Several major litigation cases are testing the boundaries further. The New York Times, a group of visual artists, and record labels have sued AI developers including OpenAI, Stability AI, and Anthropic. These cases primarily address training data, but their outcomes will shape the broader legal landscape significantly. At least four separate federal district courts were handling AI copyright litigation in some form as of early 2026, creating conditions for a circuit split that would likely force Supreme Court review.

How Other Countries Have Moved Ahead

The United States is an outlier in its inaction. The United Kingdom's Copyright, Designs and Patents Act has contained a provision for "computer-generated works" since 1988, granting copyright to the person who makes the necessary arrangements for creation. While imperfect, it provides a workable legal framework the U.S. currently lacks.

The European Union's AI Act, which came into force in 2024, addresses AI liability and transparency but largely defers copyright questions to member states and existing EU copyright frameworks.

China's approach has been notably more permissive. The Beijing Internet Court ruled in November 2023 that an AI-generated image could be copyrighted by the human who directed its creation through prompt engineering. That decision drew attention from U.S. legal scholars as a potential model, though critics noted the ruling has no formal precedential weight outside China.

What a Fix Might Look Like

Legal experts broadly agree that congressional action offers the most durable path to clarity. The Copyright Office's own reports have repeatedly flagged the limits of administrative guidance in resolving questions that require statutory authority.

Three legislative approaches are under discussion:

  • Tiered Authorship Standard. Copyright protection scaled to the degree of human creative input, with a minimum threshold of qualifying decisions.
  • Sui Generis Protection. A new, shorter-term intellectual property right for AI outputs that does not rely on existing copyright doctrine.
  • No-Protection Rule with Disclosure Mandate. Codify the current Copyright Office position in statute while requiring commercial AI-content disclosures.

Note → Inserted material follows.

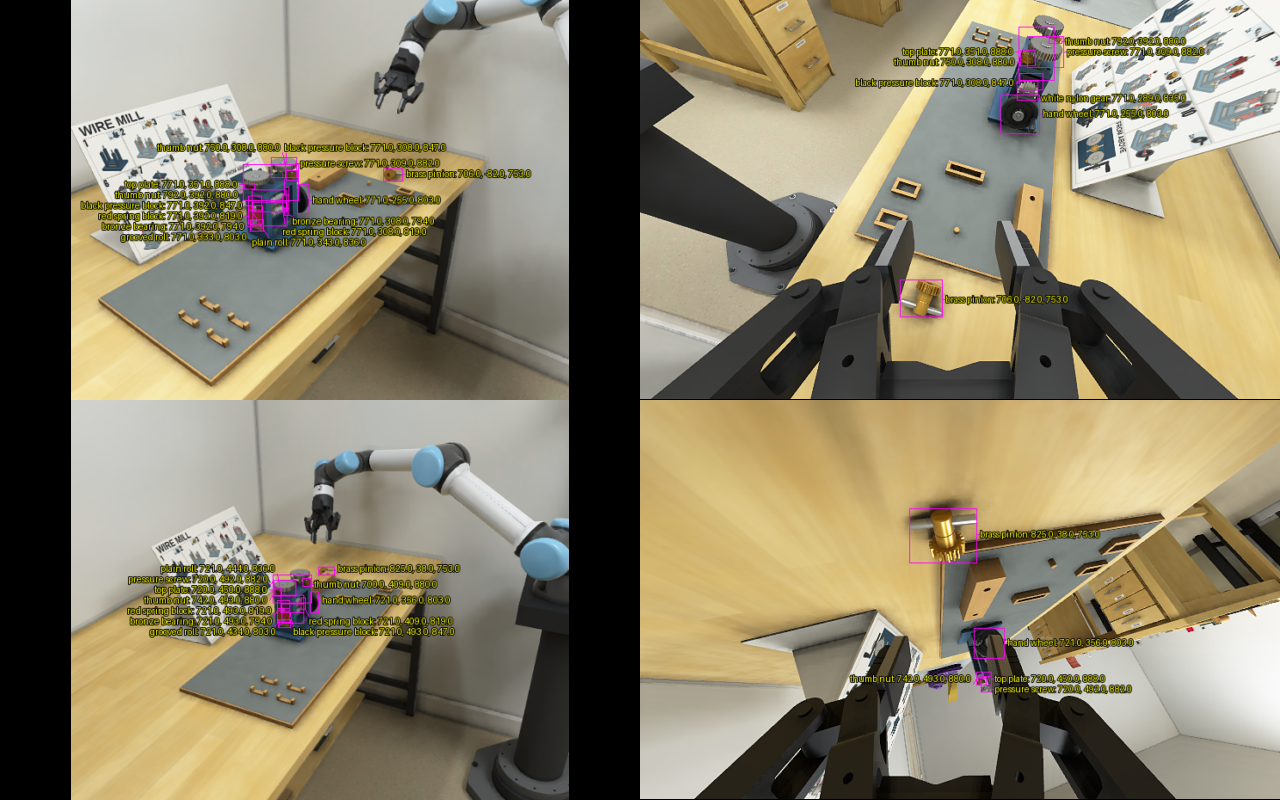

Until Congress acts or the Supreme Court weighs in, courts and companies will continue operating under a framework written long before the technology it is now being asked to govern ever existed.

For creative professionals working with AI, the practical reality is clear: document your creative decisions, understand your jurisdiction's current rules, and prepare for change. The legal ground you stand on today may shift without warning.